Cell-cell communication and regulation of effector function are pivotal in inflammation and innate immune responses, which are strictly directive by immunoglobin (Ig) superfamily receptors [1], [2]. Triggering receptor expressed on myeloid cells (TREMs) group, a set of glycosylated cell-surface specific receptors belongs to the Ig superfamily and typically expressed in the myeloid cell lineage, is involved in the regulation of various cellular crosstalk to inflammation and pathogen-induced stimuli responses [3], [4]. Till now, a gene cluster including, NCR2 (encoding NKp44), TREM1 (also known as CD354), TREML4 (TREM-like gene), TREML2, TREM2, and TREML1 genes, with low sequence homology has been identified on chromosome 6p21 loci in humans (Fig. 1) [5], [6]. Of note, no protein expression is reported for TREM-like genes while TREM-1 and TREM-2 are commonly studied for their modulatory function [4], [7]. In particular the TREM2 gene encoding TREM-2 protein, as the focus of this comprehensive review, is typically expressed on the cell-surfaces while its intracellular expression, in some cases, is also documented [8], [9]. This intracellular expression is assumed due to the trafficking of cell-surface expressed receptor into the cytoplasm by cellular phagocytic function. In this perspective, the presenilin 1 (PS1) catalytic subunit of the γ-secretase complex has been linked to the intracellular trafficking of the TREM-2 receptor in microglia [10].
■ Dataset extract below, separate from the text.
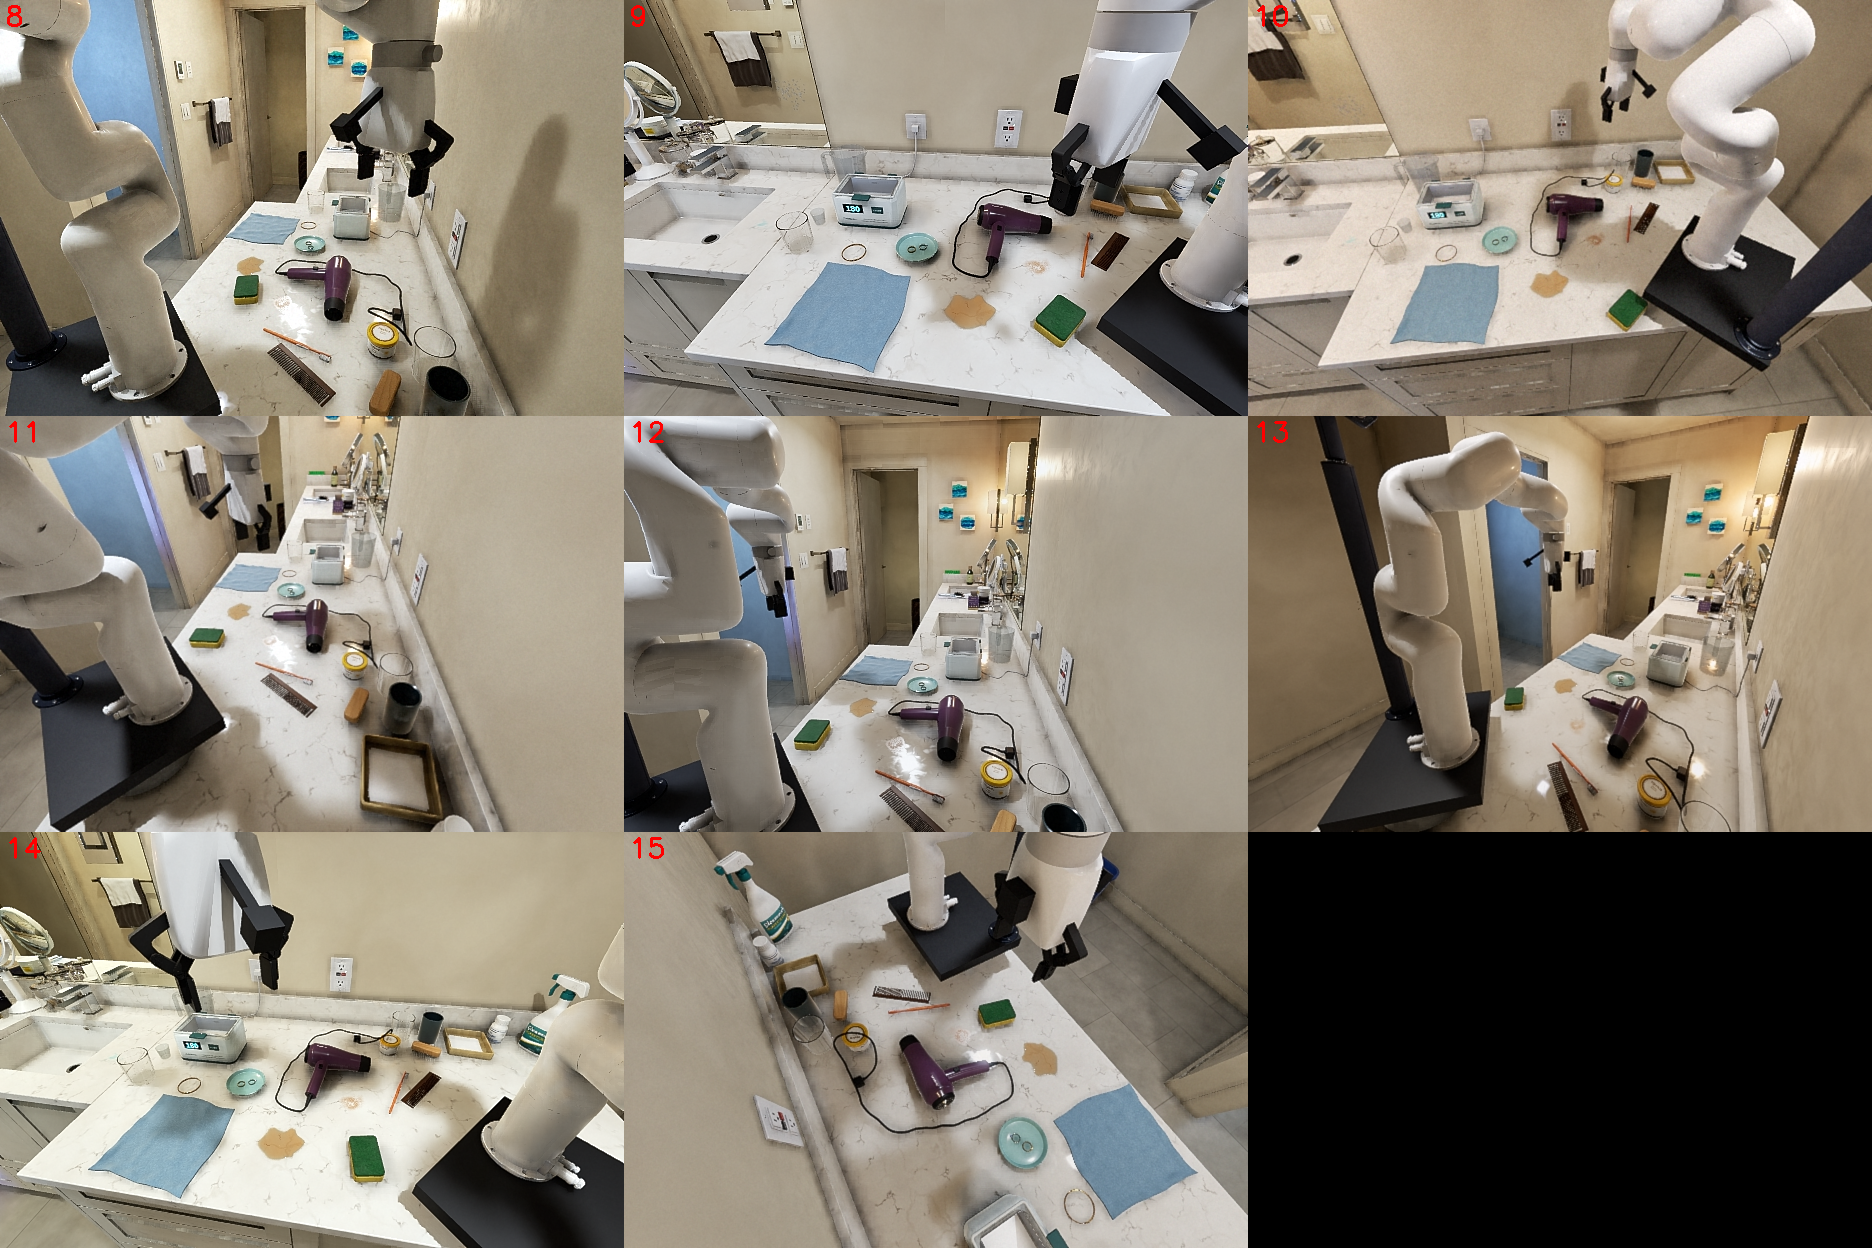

Recent genome-wide association and functional assay studies have deciphered a key role of diseases-associated myeloid cell lineage in diverse pathologies, including neurodegenerative diseases (NDDs) and cancers [11], [12], [13]. In turn, high TREM-2 expression in these cells was significantly correlated to cell-specific functions, such as enhanced phagocytosis, reduced toll-like receptor (TLR)-mediated inflammatory cytokine production, increased transcription of anti-inflammatory cytokines, and reshaped T cell function [13], [14], [15], [16], [17]. On the contrary, deficiency of the TREM-2 receptor in myeloid lineage cells is substantially established with their reduced phagocytic function and enhanced proinflammatory cytokines production [18], [19], [20], [21], hence resulting in inflammatory injuries. Besides, several mutations in the TREM2 gene were identified that significantly influenced the cell-surface TREM-2 expression and distribution [22], [23]. Consequently, various produced TREM-2 variants were correlated with elevated risks of NDDs development such as Alzheimer's disease (AD), Parkinson's disease (PD), Nasu-Hakola disease (NHD), Frontotemporal lobar degeneration (FTLD), and FTLD-like syndrome [25], [26], [27], [28], [24]. Likewise, aberrant TREM-2 expression was evidently united to tumorigenesis in multiple malignancies including gliomas [29], [30], triple-negative breast cancer (TNBC) [31], [32], gastric cancer (GC) [33], [34], hepatocellular carcinoma (HCC) [35], and renal cell carcinoma (RCC) [36]. In addition, TREM-2 is characterized as an immunosuppressive receptor for modulating the tumor microenvironment (TME) [37], where it can stimulate suppressive cells, such as tumor-associated macrophages (TAMs) and myeloid-derived suppressor cells (MDSCs) [38], [39], to prevent the anti-tumor immune responses [32].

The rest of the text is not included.